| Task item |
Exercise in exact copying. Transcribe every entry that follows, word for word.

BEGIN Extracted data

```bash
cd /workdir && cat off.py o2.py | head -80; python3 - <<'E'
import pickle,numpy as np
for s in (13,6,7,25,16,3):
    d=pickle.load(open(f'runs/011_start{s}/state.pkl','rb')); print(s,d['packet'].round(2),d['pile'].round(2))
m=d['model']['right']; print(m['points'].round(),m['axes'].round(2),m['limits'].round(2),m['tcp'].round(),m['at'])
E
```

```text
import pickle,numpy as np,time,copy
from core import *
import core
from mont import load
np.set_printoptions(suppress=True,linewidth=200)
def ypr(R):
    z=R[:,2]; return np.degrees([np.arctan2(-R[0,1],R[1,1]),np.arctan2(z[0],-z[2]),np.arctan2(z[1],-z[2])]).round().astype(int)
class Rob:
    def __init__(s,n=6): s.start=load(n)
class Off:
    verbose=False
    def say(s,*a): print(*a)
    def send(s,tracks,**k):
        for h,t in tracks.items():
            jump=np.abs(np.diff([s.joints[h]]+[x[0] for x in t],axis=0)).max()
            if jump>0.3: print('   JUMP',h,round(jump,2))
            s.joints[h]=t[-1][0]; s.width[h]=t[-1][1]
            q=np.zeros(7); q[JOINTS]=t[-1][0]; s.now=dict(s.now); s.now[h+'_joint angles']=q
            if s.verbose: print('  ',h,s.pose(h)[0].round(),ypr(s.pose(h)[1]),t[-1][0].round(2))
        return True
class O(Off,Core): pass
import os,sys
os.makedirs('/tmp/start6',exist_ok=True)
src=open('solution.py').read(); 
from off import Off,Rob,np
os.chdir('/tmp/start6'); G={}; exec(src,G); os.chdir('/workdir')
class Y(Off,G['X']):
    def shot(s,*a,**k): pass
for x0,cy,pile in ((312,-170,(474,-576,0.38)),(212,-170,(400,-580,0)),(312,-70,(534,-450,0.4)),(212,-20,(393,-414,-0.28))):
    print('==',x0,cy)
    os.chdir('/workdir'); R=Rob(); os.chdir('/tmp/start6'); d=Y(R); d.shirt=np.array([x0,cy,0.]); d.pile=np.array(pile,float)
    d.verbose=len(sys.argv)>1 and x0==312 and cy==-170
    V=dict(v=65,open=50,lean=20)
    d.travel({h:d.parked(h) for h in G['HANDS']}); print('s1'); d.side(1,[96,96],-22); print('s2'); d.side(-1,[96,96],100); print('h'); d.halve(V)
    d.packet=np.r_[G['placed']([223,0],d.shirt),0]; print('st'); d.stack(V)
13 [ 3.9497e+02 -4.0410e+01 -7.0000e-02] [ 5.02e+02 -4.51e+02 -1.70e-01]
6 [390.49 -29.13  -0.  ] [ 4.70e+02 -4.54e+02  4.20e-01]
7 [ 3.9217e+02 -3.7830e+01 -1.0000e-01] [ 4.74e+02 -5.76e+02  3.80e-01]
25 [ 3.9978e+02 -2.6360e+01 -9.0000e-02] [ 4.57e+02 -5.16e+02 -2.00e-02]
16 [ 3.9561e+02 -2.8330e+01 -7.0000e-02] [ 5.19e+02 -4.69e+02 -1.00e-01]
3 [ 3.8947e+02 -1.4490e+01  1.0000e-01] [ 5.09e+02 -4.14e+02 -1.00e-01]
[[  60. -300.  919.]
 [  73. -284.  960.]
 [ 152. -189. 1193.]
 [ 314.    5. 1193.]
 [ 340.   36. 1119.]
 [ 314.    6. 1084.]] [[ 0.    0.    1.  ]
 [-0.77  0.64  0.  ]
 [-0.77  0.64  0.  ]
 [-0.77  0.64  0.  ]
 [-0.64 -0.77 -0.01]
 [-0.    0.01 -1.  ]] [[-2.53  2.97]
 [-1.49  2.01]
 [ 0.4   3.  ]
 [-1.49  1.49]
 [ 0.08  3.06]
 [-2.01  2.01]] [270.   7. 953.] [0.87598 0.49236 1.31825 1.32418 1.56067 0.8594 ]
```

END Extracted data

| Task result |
```bash
cd /workdir && cat off.py o2.py | head -80; python3 - <<'E'
import pickle,numpy as np
for s in (13,6,7,25,16,3):
    d=pickle.load(open(f'runs/011_start{s}/state.pkl','rb')); print(s,d['packet'].round(2),d['pile'].round(2))
m=d['model']['right']; print(m['points'].round(),m['axes'].round(2),m['limits'].round(2),m['tcp'].round(),m['at'])
E
```

```text
import pickle,numpy as np,time,copy
from core import *
import core
from mont import load
np.set_printoptions(suppress=True,linewidth=200)
def ypr(R):
    z=R[:,2]; return np.degrees([np.arctan2(-R[0,1],R[1,1]),np.arctan2(z[0],-z[2]),np.arctan2(z[1],-z[2])]).round().astype(int)
class Rob:
    def __init__(s,n=6): s.start=load(n)
class Off:
    verbose=False
    def say(s,*a): print(*a)
    def send(s,tracks,**k):
        for h,t in tracks.items():
            jump=np.abs(np.diff([s.joints[h]]+[x[0] for x in t],axis=0)).max()
            if jump>0.3: print('   JUMP',h,round(jump,2))
            s.joints[h]=t[-1][0]; s.width[h]=t[-1][1]
            q=np.zeros(7); q[JOINTS]=t[-1][0]; s.now=dict(s.now); s.now[h+'_joint angles']=q
            if s.verbose: print('  ',h,s.pose(h)[0].round(),ypr(s.pose(h)[1]),t[-1][0].round(2))
        return True
class O(Off,Core): pass
import os,sys
os.makedirs('/tmp/start6',exist_ok=True)
src=open('solution.py').read(); 
from off import Off,Rob,np
os.chdir('/tmp/start6'); G={}; exec(src,G); os.chdir('/workdir')
class Y(Off,G['X']):
    def shot(s,*a,**k): pass
for x0,cy,pile in ((312,-170,(474,-576,0.38)),(212,-170,(400,-580,0)),(312,-70,(534,-450,0.4)),(212,-20,(393,-414,-0.28))):
    print('==',x0,cy)
    os.chdir('/workdir'); R=Rob(); os.chdir('/tmp/start6'); d=Y(R); d.shirt=np.array([x0,cy,0.]); d.pile=np.array(pile,float)
    d.verbose=len(sys.argv)>1 and x0==312 and cy==-170
    V=dict(v=65,open=50,lean=20)
    d.travel({h:d.parked(h) for h in G['HANDS']}); print('s1'); d.side(1,[96,96],-22); print('s2'); d.side(-1,[96,96],100); print('h'); d.halve(V)
    d.packet=np.r_[G['placed']([223,0],d.shirt),0]; print('st'); d.stack(V)
13 [ 3.9497e+02 -4.0410e+01 -7.0000e-02] [ 5.02e+02 -4.51e+02 -1.70e-01]
6 [390.49 -29.13  -0.  ] [ 4.70e+02 -4.54e+02  4.20e-01]
7 [ 3.9217e+02 -3.7830e+01 -1.0000e-01] [ 4.74e+02 -5.76e+02  3.80e-01]
25 [ 3.9978e+02 -2.6360e+01 -9.0000e-02] [ 4.57e+02 -5.16e+02 -2.00e-02]
16 [ 3.9561e+02 -2.8330e+01 -7.0000e-02] [ 5.19e+02 -4.69e+02 -1.00e-01]
3 [ 3.8947e+02 -1.4490e+01  1.0000e-01] [ 5.09e+02 -4.14e+02 -1.00e-01]
[[  60. -300.  919.]
 [  73. -284.  960.]
 [ 152. -189. 1193.]
 [ 314.    5. 1193.]
 [ 340.   36. 1119.]
 [ 314.    6. 1084.]] [[ 0.    0.    1.  ]
 [-0.77  0.64  0.  ]
 [-0.77  0.64  0.  ]
 [-0.77  0.64  0.  ]
 [-0.64 -0.77 -0.01]
 [-0.    0.01 -1.  ]] [[-2.53  2.97]
 [-1.49  2.01]
 [ 0.4   3.  ]
 [-1.49  1.49]
 [ 0.08  3.06]
 [-2.01  2.01]] [270.   7. 953.] [0.87598 0.49236 1.31825 1.32418 1.56067 0.8594 ]
```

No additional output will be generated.